As winter gives way to spring, the MLB season kicks off, and 30 teams begin the year with a chance to win it all.
As the season gets underway, we are reminded of the undying wisdom of America’s pastime, and how it can help guide us in our own small business endeavors.
Here are 5 Lessons We Can Learn from Baseball:
1. More money does not equal more success
Gone are the days of buying all the free agents and coasting to a World Series championship, a la the Yankees’ strategy of the ‘90s. It just doesn’t seem to work that way anymore. The Los Angeles Dodgers, for example, have had one of the highest payrolls the last several years, and yet can’t seem to even get to the World Series, let alone win it. In contrast, last year’s World Series included two teams – the Kansas City Royals and the New York Mets – with payrolls right around the MLB median.
In running your business, there is a persistent perception that a business could do better only if it had more capital and spent more money. False. Rather, excellence, efficiency, flexibility, innovation, and creativity are much more important. As a simple example, I just read an average chicken today is about six pounds versus three pounds in 1950. However, it takes about one week to grow a chicken one pound compared to three weeks in 1950. Thus it takes half the time to grow twice as big a chicken than in 1950.
2. Look for market inefficiencies
The concept of Moneyball is to find things that everyone else undervalues and invest in those things, so your dollars go further than your competitor’s. During the era in which Billy Beane first implemented these ideas, on-base percentage was undervalued. Nowadays, advanced statistics are showing that perhaps defense is undervalued. The market changes. Look for what’s undervalued. Look for opportunities that your competitors aren’t paying attention to.
Sharing sites like Airbnb, Amazon, and Uber are revolutionizing markets. They are simply taking expensive and more complicated efforts out of the system.
3. Develop a “good eye”
A batter with a good eye doesn’t swing at pitches out of the strike zone. He waits for a pitch that’s in his wheelhouse before attacking. As a result, he makes better contact more consistently.
Business is the same.

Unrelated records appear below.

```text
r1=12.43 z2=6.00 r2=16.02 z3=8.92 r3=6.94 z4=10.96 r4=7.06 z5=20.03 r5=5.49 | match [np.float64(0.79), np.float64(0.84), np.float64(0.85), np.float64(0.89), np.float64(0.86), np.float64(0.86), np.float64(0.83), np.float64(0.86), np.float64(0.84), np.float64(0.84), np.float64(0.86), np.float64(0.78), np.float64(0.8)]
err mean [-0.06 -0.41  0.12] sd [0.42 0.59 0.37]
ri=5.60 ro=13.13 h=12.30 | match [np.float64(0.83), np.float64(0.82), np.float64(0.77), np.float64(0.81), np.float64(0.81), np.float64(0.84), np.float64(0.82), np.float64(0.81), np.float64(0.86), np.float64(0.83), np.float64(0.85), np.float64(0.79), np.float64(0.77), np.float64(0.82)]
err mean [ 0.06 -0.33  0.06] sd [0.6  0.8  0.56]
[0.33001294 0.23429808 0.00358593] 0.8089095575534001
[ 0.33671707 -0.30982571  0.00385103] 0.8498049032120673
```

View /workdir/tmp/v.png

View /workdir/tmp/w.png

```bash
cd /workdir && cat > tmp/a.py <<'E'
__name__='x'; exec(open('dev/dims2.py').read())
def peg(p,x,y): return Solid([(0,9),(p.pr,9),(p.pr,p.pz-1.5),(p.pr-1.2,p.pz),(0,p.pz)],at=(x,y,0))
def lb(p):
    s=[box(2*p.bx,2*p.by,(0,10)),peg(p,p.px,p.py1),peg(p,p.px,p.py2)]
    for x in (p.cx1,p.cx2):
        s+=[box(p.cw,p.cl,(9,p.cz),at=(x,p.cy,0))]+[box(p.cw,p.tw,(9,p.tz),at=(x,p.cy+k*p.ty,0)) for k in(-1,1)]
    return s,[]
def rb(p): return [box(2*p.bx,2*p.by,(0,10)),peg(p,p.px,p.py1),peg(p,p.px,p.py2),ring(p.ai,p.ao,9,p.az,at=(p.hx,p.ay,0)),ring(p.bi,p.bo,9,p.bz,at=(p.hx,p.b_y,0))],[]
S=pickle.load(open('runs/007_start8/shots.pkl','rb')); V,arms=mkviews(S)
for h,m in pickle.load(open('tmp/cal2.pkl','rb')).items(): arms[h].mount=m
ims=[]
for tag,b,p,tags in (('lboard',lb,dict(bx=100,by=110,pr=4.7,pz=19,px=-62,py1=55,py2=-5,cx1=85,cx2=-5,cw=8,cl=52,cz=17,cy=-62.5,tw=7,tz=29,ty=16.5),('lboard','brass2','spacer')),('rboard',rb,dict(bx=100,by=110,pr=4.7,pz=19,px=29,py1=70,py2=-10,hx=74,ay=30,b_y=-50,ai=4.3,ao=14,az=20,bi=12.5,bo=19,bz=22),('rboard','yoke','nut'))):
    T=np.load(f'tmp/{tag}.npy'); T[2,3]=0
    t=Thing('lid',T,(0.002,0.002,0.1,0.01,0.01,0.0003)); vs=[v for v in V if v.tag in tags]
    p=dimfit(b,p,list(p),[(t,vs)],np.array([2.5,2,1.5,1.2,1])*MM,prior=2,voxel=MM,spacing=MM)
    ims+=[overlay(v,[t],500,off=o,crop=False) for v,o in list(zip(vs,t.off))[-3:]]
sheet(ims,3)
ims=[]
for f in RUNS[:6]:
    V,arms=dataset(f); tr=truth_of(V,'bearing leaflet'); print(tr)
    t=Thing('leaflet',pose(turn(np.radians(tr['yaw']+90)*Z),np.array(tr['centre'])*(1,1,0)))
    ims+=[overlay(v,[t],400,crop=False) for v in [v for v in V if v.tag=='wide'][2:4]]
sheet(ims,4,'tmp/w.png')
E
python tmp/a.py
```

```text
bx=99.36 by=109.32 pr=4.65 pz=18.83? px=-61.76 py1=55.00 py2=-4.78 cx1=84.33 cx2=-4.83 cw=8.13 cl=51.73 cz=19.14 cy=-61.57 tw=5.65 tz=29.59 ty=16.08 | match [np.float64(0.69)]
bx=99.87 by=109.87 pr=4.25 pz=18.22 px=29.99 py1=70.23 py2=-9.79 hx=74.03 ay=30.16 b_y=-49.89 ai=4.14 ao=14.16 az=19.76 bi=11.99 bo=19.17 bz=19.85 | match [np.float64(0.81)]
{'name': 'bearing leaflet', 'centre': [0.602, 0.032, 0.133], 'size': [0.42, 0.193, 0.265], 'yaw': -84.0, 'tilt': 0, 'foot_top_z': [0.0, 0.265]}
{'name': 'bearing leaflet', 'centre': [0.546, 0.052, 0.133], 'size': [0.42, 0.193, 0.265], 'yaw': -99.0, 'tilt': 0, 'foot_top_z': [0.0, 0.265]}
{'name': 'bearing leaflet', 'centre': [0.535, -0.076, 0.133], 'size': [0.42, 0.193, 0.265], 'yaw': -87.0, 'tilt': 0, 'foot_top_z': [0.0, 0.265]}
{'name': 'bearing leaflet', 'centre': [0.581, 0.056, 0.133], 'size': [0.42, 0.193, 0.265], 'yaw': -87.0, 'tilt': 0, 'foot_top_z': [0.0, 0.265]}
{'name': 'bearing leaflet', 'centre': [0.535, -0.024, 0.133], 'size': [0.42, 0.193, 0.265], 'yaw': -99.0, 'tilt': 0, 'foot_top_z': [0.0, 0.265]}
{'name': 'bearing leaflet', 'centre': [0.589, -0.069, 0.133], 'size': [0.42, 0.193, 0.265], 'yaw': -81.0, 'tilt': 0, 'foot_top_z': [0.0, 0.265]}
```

There are opportunities everywhere, but if you chase every single one, you’re bound to get out of whack and whiff. Using analytical tools to take advantage of opportunities and avoid challenges can be highly productive. For example, increasing internet sales, rather than striking out with stagnant brick and mortar customers, has helped many of our clients.
4. Batting order isn’t overwhelmingly important
One of the benefits of money ball is that it brought more advanced statistics into the game. One surprising discovery was that the batting order of a team’s lineup doesn’t have a huge impact on how many runs they are projected to score. Considering how hard people agonize over whose hitting leadoff, whether so-and-so is a number-three hitter or a cleanup hitter, and so forth, this is surprising. And yet math shows it to be true. The lesson?
Stop stressing out so much about which idea you pursue next. At the end of the day, as long as you have a bunch of good ideas, then the order in which you pursue them won’t make a big impact one way or another on your success. Take a moment to strategize and then get out there and start taking action. We agonize so long over many decisions that they never get tried instead of testing a variety of alternatives
5. There’s always another day
Perhaps one of the most important lessons of all in the 162-game season is that tomorrow is always an opportunity to redeem yourself. It’s a long season, and if players agonized over past failures, they wouldn’t even make it to the All-Star break without having a nervous breakdown. Besides, the more at-bats, the more the chance for hits.